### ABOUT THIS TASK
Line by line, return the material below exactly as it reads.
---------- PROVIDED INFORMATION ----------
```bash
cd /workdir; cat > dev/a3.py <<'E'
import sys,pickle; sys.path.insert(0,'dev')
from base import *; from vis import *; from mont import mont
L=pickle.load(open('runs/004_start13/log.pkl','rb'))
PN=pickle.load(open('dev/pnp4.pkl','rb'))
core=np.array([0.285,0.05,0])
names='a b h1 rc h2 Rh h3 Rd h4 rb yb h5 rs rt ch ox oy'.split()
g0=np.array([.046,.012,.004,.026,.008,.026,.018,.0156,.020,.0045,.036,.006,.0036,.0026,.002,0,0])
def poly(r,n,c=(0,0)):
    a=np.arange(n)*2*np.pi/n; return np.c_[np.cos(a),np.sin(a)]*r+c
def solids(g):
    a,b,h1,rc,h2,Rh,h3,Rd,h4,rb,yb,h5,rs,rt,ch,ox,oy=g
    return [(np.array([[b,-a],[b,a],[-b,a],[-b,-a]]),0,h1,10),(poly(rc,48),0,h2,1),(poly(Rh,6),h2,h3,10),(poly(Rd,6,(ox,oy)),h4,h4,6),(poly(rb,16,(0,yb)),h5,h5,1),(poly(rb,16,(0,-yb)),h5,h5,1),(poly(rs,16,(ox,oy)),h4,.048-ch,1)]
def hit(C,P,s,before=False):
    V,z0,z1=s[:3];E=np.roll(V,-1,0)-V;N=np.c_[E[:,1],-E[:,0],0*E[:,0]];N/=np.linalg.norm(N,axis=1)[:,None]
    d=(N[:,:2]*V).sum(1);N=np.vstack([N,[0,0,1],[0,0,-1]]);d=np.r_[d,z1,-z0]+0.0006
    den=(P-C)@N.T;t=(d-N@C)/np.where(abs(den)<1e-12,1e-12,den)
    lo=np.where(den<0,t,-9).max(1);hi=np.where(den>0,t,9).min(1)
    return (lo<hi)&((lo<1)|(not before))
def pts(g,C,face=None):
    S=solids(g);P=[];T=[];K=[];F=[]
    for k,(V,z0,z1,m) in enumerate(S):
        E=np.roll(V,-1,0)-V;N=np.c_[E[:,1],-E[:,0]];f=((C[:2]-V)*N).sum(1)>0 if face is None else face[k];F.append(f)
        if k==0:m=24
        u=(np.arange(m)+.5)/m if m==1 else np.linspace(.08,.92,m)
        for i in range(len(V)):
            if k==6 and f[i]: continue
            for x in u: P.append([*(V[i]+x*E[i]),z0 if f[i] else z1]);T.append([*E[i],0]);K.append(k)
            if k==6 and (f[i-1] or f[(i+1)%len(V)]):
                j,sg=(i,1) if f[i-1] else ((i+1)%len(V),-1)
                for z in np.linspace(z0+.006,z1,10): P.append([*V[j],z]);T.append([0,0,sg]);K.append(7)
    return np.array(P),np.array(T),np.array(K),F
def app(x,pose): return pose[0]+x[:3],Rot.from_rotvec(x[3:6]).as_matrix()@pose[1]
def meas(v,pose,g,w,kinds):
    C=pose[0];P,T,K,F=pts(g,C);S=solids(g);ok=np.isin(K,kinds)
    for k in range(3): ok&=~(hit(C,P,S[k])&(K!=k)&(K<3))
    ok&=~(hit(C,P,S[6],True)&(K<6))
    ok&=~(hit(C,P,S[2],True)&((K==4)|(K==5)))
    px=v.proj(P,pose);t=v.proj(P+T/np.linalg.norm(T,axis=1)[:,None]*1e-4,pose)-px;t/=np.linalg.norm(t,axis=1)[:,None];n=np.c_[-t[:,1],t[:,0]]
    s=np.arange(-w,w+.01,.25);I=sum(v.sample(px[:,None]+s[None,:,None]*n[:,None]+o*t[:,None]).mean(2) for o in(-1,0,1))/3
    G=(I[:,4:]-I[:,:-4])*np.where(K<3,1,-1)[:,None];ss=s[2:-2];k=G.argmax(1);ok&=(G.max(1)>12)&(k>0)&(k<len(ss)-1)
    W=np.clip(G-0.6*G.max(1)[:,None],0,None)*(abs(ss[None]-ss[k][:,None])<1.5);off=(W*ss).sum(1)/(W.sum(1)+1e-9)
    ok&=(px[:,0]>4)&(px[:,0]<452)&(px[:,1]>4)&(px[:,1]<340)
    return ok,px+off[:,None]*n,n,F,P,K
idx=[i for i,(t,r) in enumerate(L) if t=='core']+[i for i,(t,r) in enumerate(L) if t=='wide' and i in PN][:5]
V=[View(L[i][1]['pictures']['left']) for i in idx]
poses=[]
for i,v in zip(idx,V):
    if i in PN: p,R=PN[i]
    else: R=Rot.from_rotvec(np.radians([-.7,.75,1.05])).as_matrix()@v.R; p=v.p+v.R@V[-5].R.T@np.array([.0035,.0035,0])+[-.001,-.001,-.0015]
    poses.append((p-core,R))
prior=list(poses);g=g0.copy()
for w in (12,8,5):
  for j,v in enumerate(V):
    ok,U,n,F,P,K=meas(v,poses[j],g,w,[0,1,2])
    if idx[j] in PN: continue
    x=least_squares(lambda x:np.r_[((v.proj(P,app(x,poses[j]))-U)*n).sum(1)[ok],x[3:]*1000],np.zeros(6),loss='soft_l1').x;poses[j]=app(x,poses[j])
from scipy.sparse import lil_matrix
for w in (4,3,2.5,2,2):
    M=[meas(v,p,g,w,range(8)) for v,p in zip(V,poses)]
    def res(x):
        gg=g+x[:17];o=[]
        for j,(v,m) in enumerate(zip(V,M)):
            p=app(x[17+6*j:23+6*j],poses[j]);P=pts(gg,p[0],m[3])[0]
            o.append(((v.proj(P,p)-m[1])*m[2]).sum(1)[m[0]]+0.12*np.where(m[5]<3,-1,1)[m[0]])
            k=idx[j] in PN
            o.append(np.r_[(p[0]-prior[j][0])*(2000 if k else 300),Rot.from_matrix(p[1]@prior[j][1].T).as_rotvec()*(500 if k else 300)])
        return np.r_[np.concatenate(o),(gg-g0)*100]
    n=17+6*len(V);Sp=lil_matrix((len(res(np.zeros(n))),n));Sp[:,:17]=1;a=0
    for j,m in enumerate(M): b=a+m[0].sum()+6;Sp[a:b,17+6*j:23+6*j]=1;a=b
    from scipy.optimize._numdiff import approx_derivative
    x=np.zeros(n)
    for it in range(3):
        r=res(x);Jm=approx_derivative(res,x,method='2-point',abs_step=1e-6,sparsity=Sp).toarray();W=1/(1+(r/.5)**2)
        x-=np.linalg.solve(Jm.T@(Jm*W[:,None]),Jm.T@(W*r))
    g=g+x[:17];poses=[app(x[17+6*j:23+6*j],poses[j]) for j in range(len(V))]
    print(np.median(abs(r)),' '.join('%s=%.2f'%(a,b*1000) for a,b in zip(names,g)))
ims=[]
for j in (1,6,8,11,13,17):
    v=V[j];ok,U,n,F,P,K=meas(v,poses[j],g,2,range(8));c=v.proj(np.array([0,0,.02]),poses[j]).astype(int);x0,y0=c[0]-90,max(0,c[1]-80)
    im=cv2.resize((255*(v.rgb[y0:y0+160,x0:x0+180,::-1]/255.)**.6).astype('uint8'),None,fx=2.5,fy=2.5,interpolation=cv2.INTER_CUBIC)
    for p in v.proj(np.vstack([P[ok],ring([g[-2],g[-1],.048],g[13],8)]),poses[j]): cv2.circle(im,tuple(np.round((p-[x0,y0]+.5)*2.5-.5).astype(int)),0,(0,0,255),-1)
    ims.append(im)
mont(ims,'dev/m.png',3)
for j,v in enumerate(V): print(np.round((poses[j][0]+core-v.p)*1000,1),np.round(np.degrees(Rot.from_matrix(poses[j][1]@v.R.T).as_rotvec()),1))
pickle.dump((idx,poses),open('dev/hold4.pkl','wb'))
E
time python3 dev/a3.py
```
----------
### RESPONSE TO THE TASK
```bash
cd /workdir; cat > dev/a3.py <<'E'
import sys,pickle; sys.path.insert(0,'dev')
from base import *; from vis import *; from mont import mont
L=pickle.load(open('runs/004_start13/log.pkl','rb'))
PN=pickle.load(open('dev/pnp4.pkl','rb'))
core=np.array([0.285,0.05,0])
names='a b h1 rc h2 Rh h3 Rd h4 rb yb h5 rs rt ch ox oy'.split()
g0=np.array([.046,.012,.004,.026,.008,.026,.018,.0156,.020,.0045,.036,.006,.0036,.0026,.002,0,0])
def poly(r,n,c=(0,0)):
    a=np.arange(n)*2*np.pi/n; return np.c_[np.cos(a),np.sin(a)]*r+c
def solids(g):
    a,b,h1,rc,h2,Rh,h3,Rd,h4,rb,yb,h5,rs,rt,ch,ox,oy=g
    return [(np.array([[b,-a],[b,a],[-b,a],[-b,-a]]),0,h1,10),(poly(rc,48),0,h2,1),(poly(Rh,6),h2,h3,10),(poly(Rd,6,(ox,oy)),h4,h4,6),(poly(rb,16,(0,yb)),h5,h5,1),(poly(rb,16,(0,-yb)),h5,h5,1),(poly(rs,16,(ox,oy)),h4,.048-ch,1)]
def hit(C,P,s,before=False):
    V,z0,z1=s[:3];E=np.roll(V,-1,0)-V;N=np.c_[E[:,1],-E[:,0],0*E[:,0]];N/=np.linalg.norm(N,axis=1)[:,None]
    d=(N[:,:2]*V).sum(1);N=np.vstack([N,[0,0,1],[0,0,-1]]);d=np.r_[d,z1,-z0]+0.0006
    den=(P-C)@N.T;t=(d-N@C)/np.where(abs(den)<1e-12,1e-12,den)
    lo=np.where(den<0,t,-9).max(1);hi=np.where(den>0,t,9).min(1)
    return (lo<hi)&((lo<1)|(not before))
def pts(g,C,face=None):
    S=solids(g);P=[];T=[];K=[];F=[]
    for k,(V,z0,z1,m) in enumerate(S):
        E=np.roll(V,-1,0)-V;N=np.c_[E[:,1],-E[:,0]];f=((C[:2]-V)*N).sum(1)>0 if face is None else face[k];F.append(f)
        if k==0:m=24
        u=(np.arange(m)+.5)/m if m==1 else np.linspace(.08,.92,m)
        for i in range(len(V)):
            if k==6 and f[i]: continue
            for x in u: P.append([*(V[i]+x*E[i]),z0 if f[i] else z1]);T.append([*E[i],0]);K.append(k)
            if k==6 and (f[i-1] or f[(i+1)%len(V)]):
                j,sg=(i,1) if f[i-1] else ((i+1)%len(V),-1)
                for z in np.linspace(z0+.006,z1,10): P.append([*V[j],z]);T.append([0,0,sg]);K.append(7)
    return np.array(P),np.array(T),np.array(K),F
def app(x,pose): return pose[0]+x[:3],Rot.from_rotvec(x[3:6]).as_matrix()@pose[1]
def meas(v,pose,g,w,kinds):
    C=pose[0];P,T,K,F=pts(g,C);S=solids(g);ok=np.isin(K,kinds)
    for k in range(3): ok&=~(hit(C,P,S[k])&(K!=k)&(K<3))
    ok&=~(hit(C,P,S[6],True)&(K<6))
    ok&=~(hit(C,P,S[2],True)&((K==4)|(K==5)))
    px=v.proj(P,pose);t=v.proj(P+T/np.linalg.norm(T,axis=1)[:,None]*1e-4,pose)-px;t/=np.linalg.norm(t,axis=1)[:,None];n=np.c_[-t[:,1],t[:,0]]
    s=np.arange(-w,w+.01,.25);I=sum(v.sample(px[:,None]+s[None,:,None]*n[:,None]+o*t[:,None]).mean(2) for o in(-1,0,1))/3
    G=(I[:,4:]-I[:,:-4])*np.where(K<3,1,-1)[:,None];ss=s[2:-2];k=G.argmax(1);ok&=(G.max(1)>12)&(k>0)&(k<len(ss)-1)
    W=np.clip(G-0.6*G.max(1)[:,None],0,None)*(abs(ss[None]-ss[k][:,None])<1.5);off=(W*ss).sum(1)/(W.sum(1)+1e-9)
    ok&=(px[:,0]>4)&(px[:,0]<452)&(px[:,1]>4)&(px[:,1]<340)
    return ok,px+off[:,None]*n,n,F,P,K
idx=[i for i,(t,r) in enumerate(L) if t=='core']+[i for i,(t,r) in enumerate(L) if t=='wide' and i in PN][:5]
V=[View(L[i][1]['pictures']['left']) for i in idx]
poses=[]
for i,v in zip(idx,V):
    if i in PN: p,R=PN[i]
    else: R=Rot.from_rotvec(np.radians([-.7,.75,1.05])).as_matrix()@v.R; p=v.p+v.R@V[-5].R.T@np.array([.0035,.0035,0])+[-.001,-.001,-.0015]
    poses.append((p-core,R))
prior=list(poses);g=g0.copy()
for w in (12,8,5):
  for j,v in enumerate(V):
    ok,U,n,F,P,K=meas(v,poses[j],g,w,[0,1,2])
    if idx[j] in PN: continue
    x=least_squares(lambda x:np.r_[((v.proj(P,app(x,poses[j]))-U)*n).sum(1)[ok],x[3:]*1000],np.zeros(6),loss='soft_l1').x;poses[j]=app(x,poses[j])
from scipy.sparse import lil_matrix
for w in (4,3,2.5,2,2):
    M=[meas(v,p,g,w,range(8)) for v,p in zip(V,poses)]
    def res(x):
        gg=g+x[:17];o=[]
        for j,(v,m) in enumerate(zip(V,M)):
            p=app(x[17+6*j:23+6*j],poses[j]);P=pts(gg,p[0],m[3])[0]
            o.append(((v.proj(P,p)-m[1])*m[2]).sum(1)[m[0]]+0.12*np.where(m[5]<3,-1,1)[m[0]])
            k=idx[j] in PN
            o.append(np.r_[(p[0]-prior[j][0])*(2000 if k else 300),Rot.from_matrix(p[1]@prior[j][1].T).as_rotvec()*(500 if k else 300)])
        return np.r_[np.concatenate(o),(gg-g0)*100]
    n=17+6*len(V);Sp=lil_matrix((len(res(np.zeros(n))),n));Sp[:,:17]=1;a=0
    for j,m in enumerate(M): b=a+m[0].sum()+6;Sp[a:b,17+6*j:23+6*j]=1;a=b
    from scipy.optimize._numdiff import approx_derivative
    x=np.zeros(n)
    for it in range(3):
        r=res(x);Jm=approx_derivative(res,x,method='2-point',abs_step=1e-6,sparsity=Sp).toarray();W=1/(1+(r/.5)**2)
        x-=np.linalg.solve(Jm.T@(Jm*W[:,None]),Jm.T@(W*r))
    g=g+x[:17];poses=[app(x[17+6*j:23+6*j],poses[j]) for j in range(len(V))]
    print(np.median(abs(r)),' '.join('%s=%.2f'%(a,b*1000) for a,b in zip(names,g)))
ims=[]
for j in (1,6,8,11,13,17):
    v=V[j];ok,U,n,F,P,K=meas(v,poses[j],g,2,range(8));c=v.proj(np.array([0,0,.02]),poses[j]).astype(int);x0,y0=c[0]-90,max(0,c[1]-80)
    im=cv2.resize((255*(v.rgb[y0:y0+160,x0:x0+180,::-1]/255.)**.6).astype('uint8'),None,fx=2.5,fy=2.5,interpolation=cv2.INTER_CUBIC)
    for p in v.proj(np.vstack([P[ok],ring([g[-2],g[-1],.048],g[13],8)]),poses[j]): cv2.circle(im,tuple(np.round((p-[x0,y0]+.5)*2.5-.5).astype(int)),0,(0,0,255),-1)
    ims.append(im)
mont(ims,'dev/m.png',3)
for j,v in enumerate(V): print(np.round((poses[j][0]+core-v.p)*1000,1),np.round(np.degrees(Rot.from_matrix(poses[j][1]@v.R.T).as_rotvec()),1))
pickle.dump((idx,poses),open('dev/hold4.pkl','wb'))
E
time python3 dev/a3.py
```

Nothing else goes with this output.